The two data sets overlap between 100 and 160 meters. After correcting and despiking them, they were merged by slicing the related profiles at 130 meters. It turned out that despite the small distance between the two mooring locations, the profiles do not combine seamlessly. This indicates that a small-scale local variability exists in the ocean, even far away from frontal regions, and in summer as well as winter. Water parcels do pass both mooring sites consecutively on occasion, but not necessarily. No attempt has been made to artificially smooth the junction between the yoyo profiles.
Conclusions
The measurements, which began on June 28, 2008, show that cooling at the surface starts in October, but substantial deepening of the surface mixed layer (best seen in salinity data) does not take place before January. Then the subsurface salinity maximum, which stems from an extension of the Gulf Stream, is entrained in the deepening, low-saline mixed layer, and the salt of this maximum helps to achieve densities high enough to let the water parcels sink to greater depths.
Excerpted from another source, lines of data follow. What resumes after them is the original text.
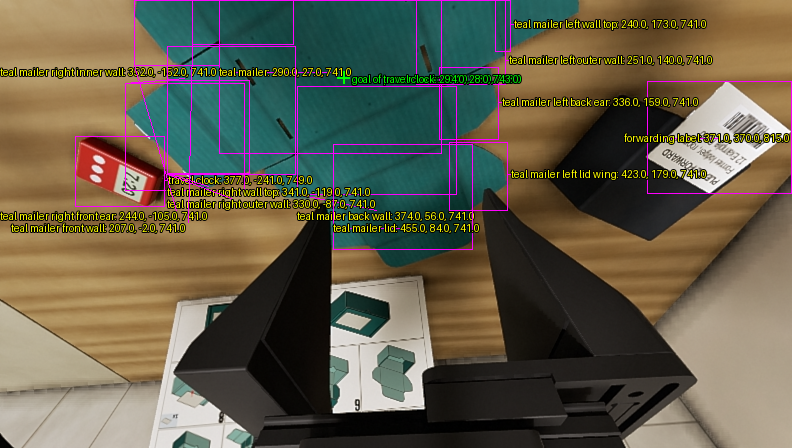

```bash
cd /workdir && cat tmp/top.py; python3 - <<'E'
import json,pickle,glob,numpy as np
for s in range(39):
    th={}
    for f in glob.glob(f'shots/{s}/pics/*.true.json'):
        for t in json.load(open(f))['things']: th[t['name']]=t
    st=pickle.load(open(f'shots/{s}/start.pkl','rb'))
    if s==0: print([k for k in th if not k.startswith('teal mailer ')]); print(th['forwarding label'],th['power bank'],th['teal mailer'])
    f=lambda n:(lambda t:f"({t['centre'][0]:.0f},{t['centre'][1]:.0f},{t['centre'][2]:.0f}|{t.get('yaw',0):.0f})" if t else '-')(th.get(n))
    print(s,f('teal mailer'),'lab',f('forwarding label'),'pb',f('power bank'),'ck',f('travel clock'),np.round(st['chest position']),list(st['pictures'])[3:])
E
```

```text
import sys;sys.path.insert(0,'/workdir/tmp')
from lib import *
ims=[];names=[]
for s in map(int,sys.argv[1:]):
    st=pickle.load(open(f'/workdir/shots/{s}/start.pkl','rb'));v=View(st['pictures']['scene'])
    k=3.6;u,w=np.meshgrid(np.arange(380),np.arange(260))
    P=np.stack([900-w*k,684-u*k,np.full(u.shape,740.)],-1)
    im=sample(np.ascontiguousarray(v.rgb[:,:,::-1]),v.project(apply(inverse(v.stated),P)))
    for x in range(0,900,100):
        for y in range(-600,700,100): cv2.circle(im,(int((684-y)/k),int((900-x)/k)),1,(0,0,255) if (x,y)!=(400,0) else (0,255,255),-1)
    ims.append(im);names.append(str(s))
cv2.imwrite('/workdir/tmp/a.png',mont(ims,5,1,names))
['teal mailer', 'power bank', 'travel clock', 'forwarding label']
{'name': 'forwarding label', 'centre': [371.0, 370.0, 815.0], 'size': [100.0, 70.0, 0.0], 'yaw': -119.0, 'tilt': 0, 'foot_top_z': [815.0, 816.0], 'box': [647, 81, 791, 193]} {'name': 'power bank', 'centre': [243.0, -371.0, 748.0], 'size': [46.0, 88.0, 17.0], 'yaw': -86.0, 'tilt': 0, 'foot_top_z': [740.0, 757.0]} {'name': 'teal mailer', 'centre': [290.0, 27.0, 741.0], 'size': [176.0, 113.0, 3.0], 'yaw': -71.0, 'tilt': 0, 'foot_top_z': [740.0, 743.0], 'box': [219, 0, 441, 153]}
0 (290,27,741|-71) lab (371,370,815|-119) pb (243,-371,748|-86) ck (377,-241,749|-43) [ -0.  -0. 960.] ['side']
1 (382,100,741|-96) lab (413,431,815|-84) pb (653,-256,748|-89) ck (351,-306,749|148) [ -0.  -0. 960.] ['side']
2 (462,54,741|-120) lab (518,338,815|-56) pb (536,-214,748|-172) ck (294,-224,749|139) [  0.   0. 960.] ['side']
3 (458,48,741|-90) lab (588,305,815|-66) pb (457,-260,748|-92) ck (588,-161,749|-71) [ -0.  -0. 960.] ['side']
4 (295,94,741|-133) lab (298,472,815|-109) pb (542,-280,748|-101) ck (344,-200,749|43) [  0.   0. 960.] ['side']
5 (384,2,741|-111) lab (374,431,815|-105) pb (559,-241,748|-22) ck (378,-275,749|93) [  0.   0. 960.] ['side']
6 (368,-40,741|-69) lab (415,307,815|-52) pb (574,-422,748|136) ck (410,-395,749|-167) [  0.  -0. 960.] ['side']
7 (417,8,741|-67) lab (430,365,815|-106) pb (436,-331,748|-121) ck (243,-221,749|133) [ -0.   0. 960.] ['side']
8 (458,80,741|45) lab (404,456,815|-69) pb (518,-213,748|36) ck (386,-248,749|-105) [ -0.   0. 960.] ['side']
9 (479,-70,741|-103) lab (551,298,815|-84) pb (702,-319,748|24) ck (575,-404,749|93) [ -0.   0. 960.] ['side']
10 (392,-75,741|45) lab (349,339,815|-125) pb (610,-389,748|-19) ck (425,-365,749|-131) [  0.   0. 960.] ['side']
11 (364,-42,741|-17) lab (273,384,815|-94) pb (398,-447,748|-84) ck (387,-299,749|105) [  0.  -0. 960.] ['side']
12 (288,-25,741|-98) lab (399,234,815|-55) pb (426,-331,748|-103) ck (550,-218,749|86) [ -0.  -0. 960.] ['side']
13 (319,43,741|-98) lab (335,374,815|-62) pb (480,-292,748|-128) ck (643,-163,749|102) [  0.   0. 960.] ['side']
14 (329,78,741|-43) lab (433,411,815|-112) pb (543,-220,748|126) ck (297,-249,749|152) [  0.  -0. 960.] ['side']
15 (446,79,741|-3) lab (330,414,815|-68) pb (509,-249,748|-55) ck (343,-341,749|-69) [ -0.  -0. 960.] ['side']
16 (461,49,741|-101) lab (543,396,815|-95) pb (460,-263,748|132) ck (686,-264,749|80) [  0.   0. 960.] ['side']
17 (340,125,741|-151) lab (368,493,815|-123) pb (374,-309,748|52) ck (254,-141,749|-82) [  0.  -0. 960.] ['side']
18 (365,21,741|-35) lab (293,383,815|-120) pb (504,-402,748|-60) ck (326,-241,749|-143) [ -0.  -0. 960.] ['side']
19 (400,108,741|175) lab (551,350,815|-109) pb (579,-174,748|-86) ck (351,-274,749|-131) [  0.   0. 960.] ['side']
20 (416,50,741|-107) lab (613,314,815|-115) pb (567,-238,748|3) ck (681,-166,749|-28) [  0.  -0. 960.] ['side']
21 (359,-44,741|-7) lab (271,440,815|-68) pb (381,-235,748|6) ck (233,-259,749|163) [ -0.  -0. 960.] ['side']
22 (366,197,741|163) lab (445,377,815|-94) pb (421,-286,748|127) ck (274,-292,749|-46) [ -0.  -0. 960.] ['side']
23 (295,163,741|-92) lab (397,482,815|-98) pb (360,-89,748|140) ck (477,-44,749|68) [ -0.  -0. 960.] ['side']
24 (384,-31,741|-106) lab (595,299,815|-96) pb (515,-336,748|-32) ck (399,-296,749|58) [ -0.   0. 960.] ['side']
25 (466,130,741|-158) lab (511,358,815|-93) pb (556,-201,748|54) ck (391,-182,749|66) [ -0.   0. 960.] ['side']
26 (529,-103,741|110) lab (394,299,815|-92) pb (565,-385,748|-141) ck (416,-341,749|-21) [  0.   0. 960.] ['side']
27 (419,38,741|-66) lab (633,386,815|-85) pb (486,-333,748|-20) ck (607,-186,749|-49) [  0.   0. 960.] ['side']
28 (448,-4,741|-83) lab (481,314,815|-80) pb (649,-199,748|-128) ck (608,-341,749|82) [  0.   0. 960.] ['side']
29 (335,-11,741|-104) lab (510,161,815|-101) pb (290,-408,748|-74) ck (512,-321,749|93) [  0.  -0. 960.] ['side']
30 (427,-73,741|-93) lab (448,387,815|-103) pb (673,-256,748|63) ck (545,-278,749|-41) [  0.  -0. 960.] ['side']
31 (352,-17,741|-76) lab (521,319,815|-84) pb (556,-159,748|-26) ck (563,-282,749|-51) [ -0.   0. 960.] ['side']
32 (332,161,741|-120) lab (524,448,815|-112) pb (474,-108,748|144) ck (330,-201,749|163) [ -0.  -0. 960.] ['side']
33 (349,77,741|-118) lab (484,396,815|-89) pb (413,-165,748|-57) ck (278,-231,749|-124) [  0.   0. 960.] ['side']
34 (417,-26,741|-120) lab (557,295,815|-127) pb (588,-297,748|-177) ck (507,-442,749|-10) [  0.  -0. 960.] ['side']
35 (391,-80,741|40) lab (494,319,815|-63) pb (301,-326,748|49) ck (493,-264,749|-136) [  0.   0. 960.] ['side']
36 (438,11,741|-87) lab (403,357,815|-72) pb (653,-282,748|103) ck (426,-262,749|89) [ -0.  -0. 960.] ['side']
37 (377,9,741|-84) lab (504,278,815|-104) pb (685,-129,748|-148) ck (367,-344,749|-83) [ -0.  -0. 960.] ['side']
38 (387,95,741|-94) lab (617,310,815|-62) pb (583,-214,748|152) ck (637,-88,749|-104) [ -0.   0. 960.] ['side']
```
It is immediately apparent that ventilation depths exceed 1,200 meters, but a more detailed analysis is needed for an exact determination. Temperatures remain far above the freezing point of roughly -1.8° C throughout the winter, thus providing adverse conditions for ice formation in this region. In contrast to the conventional wisdom in the 1990s, scientists now regard the latter as normal.
The mooring installation described here overcomes for the first time the combined problem of performing many dives to great depths (the instrument has traveled a total of about 2.6 million meters) and reaching the ocean surface proper. The result is a top-quality and detailed data set from one of the few regions of the global ocean suited for deep convection.
Dr. Gereon Th. Budéus has been performing oceanographic research in the Arctic region for more than 10 years. He is involved in related instrument development at the Alfred Wegener Institute for Polar and Marine Research, and his work group designed and produced the Externally Powered/Compressibility Compensated-Yoyo. He holds a Ph.D. from the University of Hamburg.